Suspicion of Price Manipulation Rocks WLFI and TRX Markets
Ryan Fang, Head of Growth at World Liberty Financial (WLFI), has raised alarms over possible price manipulation by large token holders, citing community reports on September 7, 2025.
While Fang stressed that no hard evidence currently confirms wrongdoing, he warned,
“We believe that some very large token holders may have manipulated the price, essentially to lock in profits… We emphasize that we are still exploring and discovering this. But the possibility … is certain … Some community members … believe that the scenario … may have occurred. That would be a huge systemic manipulation. We will investigate this, and it may have caused huge losses in the past few days. But again, there is no hard evidence for this information at present, but we believe that something has indeed occurred in the past few days.”
This revelation comes amid growing concerns over the vulnerabilities of centralised exchanges and heightened volatility in the WLFI and TRX markets.
Following Fang’s statements, WLFI froze several wallets linked to suspicious activity, intensifying scrutiny over token security and transparency.
272 Wallets Blacklisted Amid Investigation
WLFI confirmed that 272 wallets were blacklisted in response to reports of phishing attacks, confirmed compromises, and high-risk activity.
Of these, 215 addresses were targeted by hackers attempting to drain funds, while 50 wallets were blocked after users requested intervention.
Five additional wallets remain under review for exposure to potentially harmful activity, and one wallet is being investigated for suspected misappropriation of community funds.
The company stressed that routine trading or holding of tokens was never affected, and measures focused solely on protecting users and preventing malicious activity.
WLFI’s public update urged affected holders to contact official support channels to recover funds safely and avoid unverified links or messages.
High-Profile Backlash As Justin Sun’s Wallet Freezes
The situation escalated when Justin Sun claimed that his WLFI allocation was frozen following a $9 million transfer flagged on-chain.
Sun labelled the freeze as “unreasonable,” insisting his activity consisted only of “generic exchange deposit tests” and “address dispersion,” not sales.
Sun had previously invested $30 million in WLFI in 2024, later increasing his stake to $75 million, drawing attention to the stakes involved.
WLFI clarified that the blacklisting was preventive, stating,
“We do not seek to blacklist anyone. We respond when alerted to malicious or high-risk activity that could harm community members. User safety > everything.”

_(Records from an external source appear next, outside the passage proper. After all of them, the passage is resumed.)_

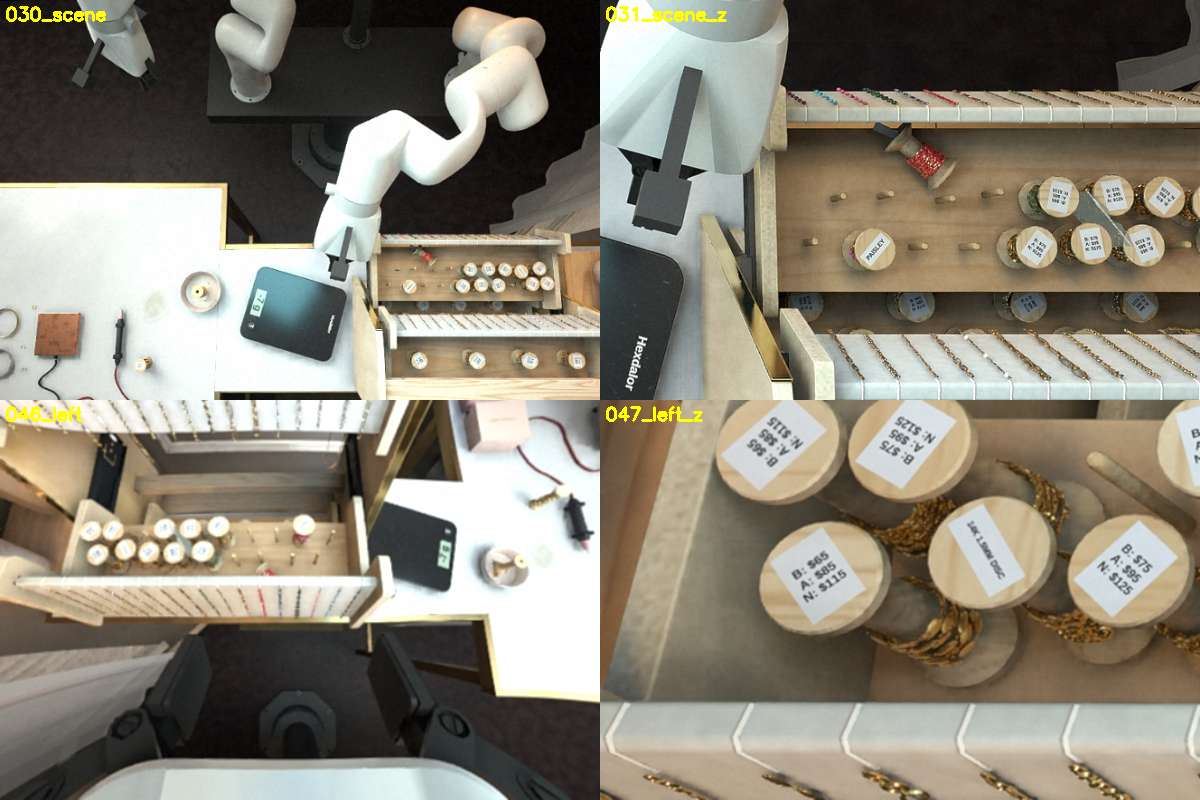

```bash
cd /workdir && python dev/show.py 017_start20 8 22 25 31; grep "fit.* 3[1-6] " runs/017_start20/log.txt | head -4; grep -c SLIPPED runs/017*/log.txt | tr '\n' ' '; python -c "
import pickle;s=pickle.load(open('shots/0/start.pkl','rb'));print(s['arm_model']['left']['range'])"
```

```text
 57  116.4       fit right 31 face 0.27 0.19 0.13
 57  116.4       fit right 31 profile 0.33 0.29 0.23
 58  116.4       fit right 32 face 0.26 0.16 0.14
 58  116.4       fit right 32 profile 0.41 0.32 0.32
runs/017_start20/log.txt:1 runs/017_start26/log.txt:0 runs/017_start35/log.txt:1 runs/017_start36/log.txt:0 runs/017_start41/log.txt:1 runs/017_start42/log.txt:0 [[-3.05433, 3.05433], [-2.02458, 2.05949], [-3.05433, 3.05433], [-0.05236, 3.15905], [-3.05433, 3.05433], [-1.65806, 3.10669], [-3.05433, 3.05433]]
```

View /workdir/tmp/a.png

Security Experts Weigh In On Compliance Measures
WLFI’s pseudonymous security advisor, Ogle, who has helped recover over $400 million from previous blockchain hacks, outlined the rationale behind tougher wallet screenings.
He said,
“There are certain people who use wallets that are sending a bunch of money through Tornado Cash, or interacting with sanctioned [entities]. You can’t expect a project associated with the President of the United States of America is going to be doing that.”
Ogle clarified that he was not involved in the blacklisting process itself.
Meanwhile, critics including developer Bruno Skvorc claimed that compliance tools mislabel addresses as “high risk,” citing past Tornado Cash interactions and links to sanctioned platforms.
On-chain investigator ZachXBT warned that automated compliance systems often produce false positives due to complex transaction histories.
Community Response Remains Tense
The WLFI community has been vocal on platforms like Discord and Telegram, calling for transparency and clarity.
While the investigation continues, the situation highlights the tension between centralised compliance measures and the ideals of decentralised finance.
WLFI maintains that protecting users and mitigating potential threats is the priority, even as debates over fairness and control continue to surface.